O que vestimos muda quem somos?

Texto de Sofia Teixeira

Na parede da Queen’s House, em Greenwich, Londres, está exposta uma das três versões que chegaram aos nossos dias dos painéis “The Armada Portrait”, onde se vê a rainha Isabel I de Inglaterra sobre um fundo que representa a derrota da Armada Espanhola, em 1588. A monarca usa um vestido estruturado de mangas de balão coberto por pedras preciosas, um rufo (gola rígida) de proporções extravagantes e várias fiadas de pérolas. Tudo nela é uma personificação do poder.

O modo consciente como monarcas, de Isabel I a Luís XIV de França, compreenderam o poder da moda para construir e projetar uma imagem de força e domínio político não são apenas paradigmáticos. “São possivelmente os mais expressivos exemplos históricos da construção de ‘dramatis personae’, personagens trabalhadas estrategicamente de modo a produzir a impressão e influência desejadas”, defende Catarina Moura, professora de Moda na Sociedade Contemporânea, entre outras disciplinas, na Universidade da Beira Interior (UBI).

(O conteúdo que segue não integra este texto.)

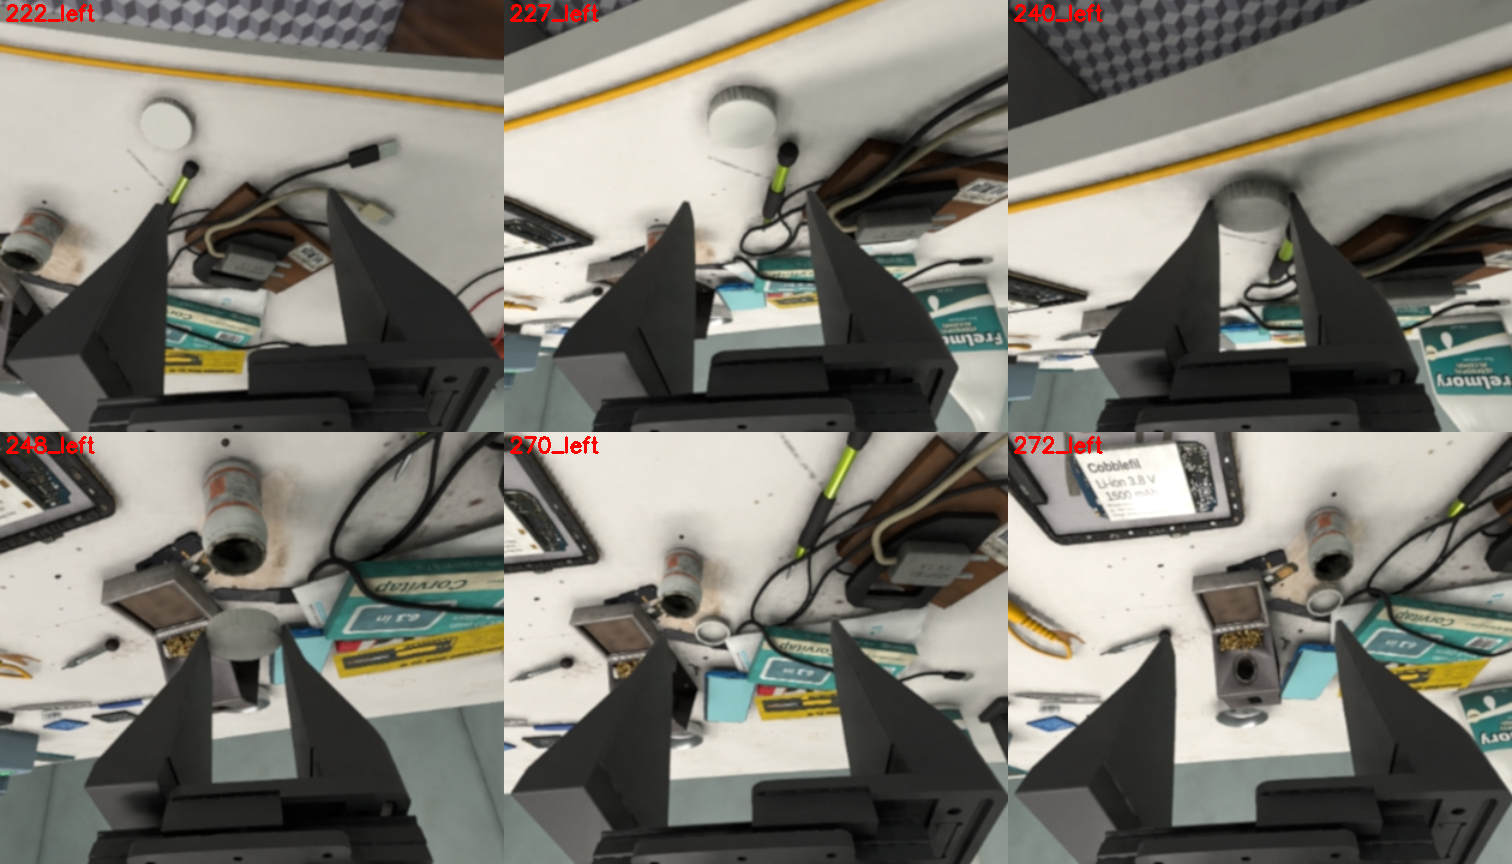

“nada que se relacione tanto com a construção da identidade deve ser classificado como superficial. A moda pode ser uma forma de empoderamento individual”

Ou seja: há séculos que se sabe intuitivamente que o que vestimos causa uma impressão nos outros que lhes condiciona o comportamento. E, nas últimas décadas, têm sido vários os estudos que o mostram: o tipo de roupa usado pelos estudantes influencia a avaliação dos professores sobre as suas capacidades académicas, os professores que recorrem a roupas formais são vistos como mais inteligentes, as mulheres que trajam de maneira masculina durante uma entrevista de recrutamento têm mais possibilidade de ser contratadas, os vendedores que se vestem bem estimulam as intenções de compra nos potenciais clientes.

Mas, antes da impressão que causa nos outros, a roupa serve um propósito mais estrutural: mostra a nossa identidade. Por isso é um mistério que seja tantas vezes considerada uma preocupação com má fama. Para Catarina Moura, a explicação é simples: vivemos numa sociedade que confunde “superfície” com “superficial”, que são, na verdade, duas noções distintas. “Como a moda trata da aparência – logo, da superfície – a tendência é atribuir-lhe as características que, por norma, se atribuem à superficialidade, classificando-a de fútil, frívola, supérflua ou inútil”, assinala. “Mas essa ‘aparência’ prende-se, em grande medida, com a nossa identidade. E nada que se relacione tão profundamente com a construção da nossa identidade, tanto individual como coletiva, pode ou deve ser classificado como superficial. A moda pode ser uma forma de empoderamento individual.”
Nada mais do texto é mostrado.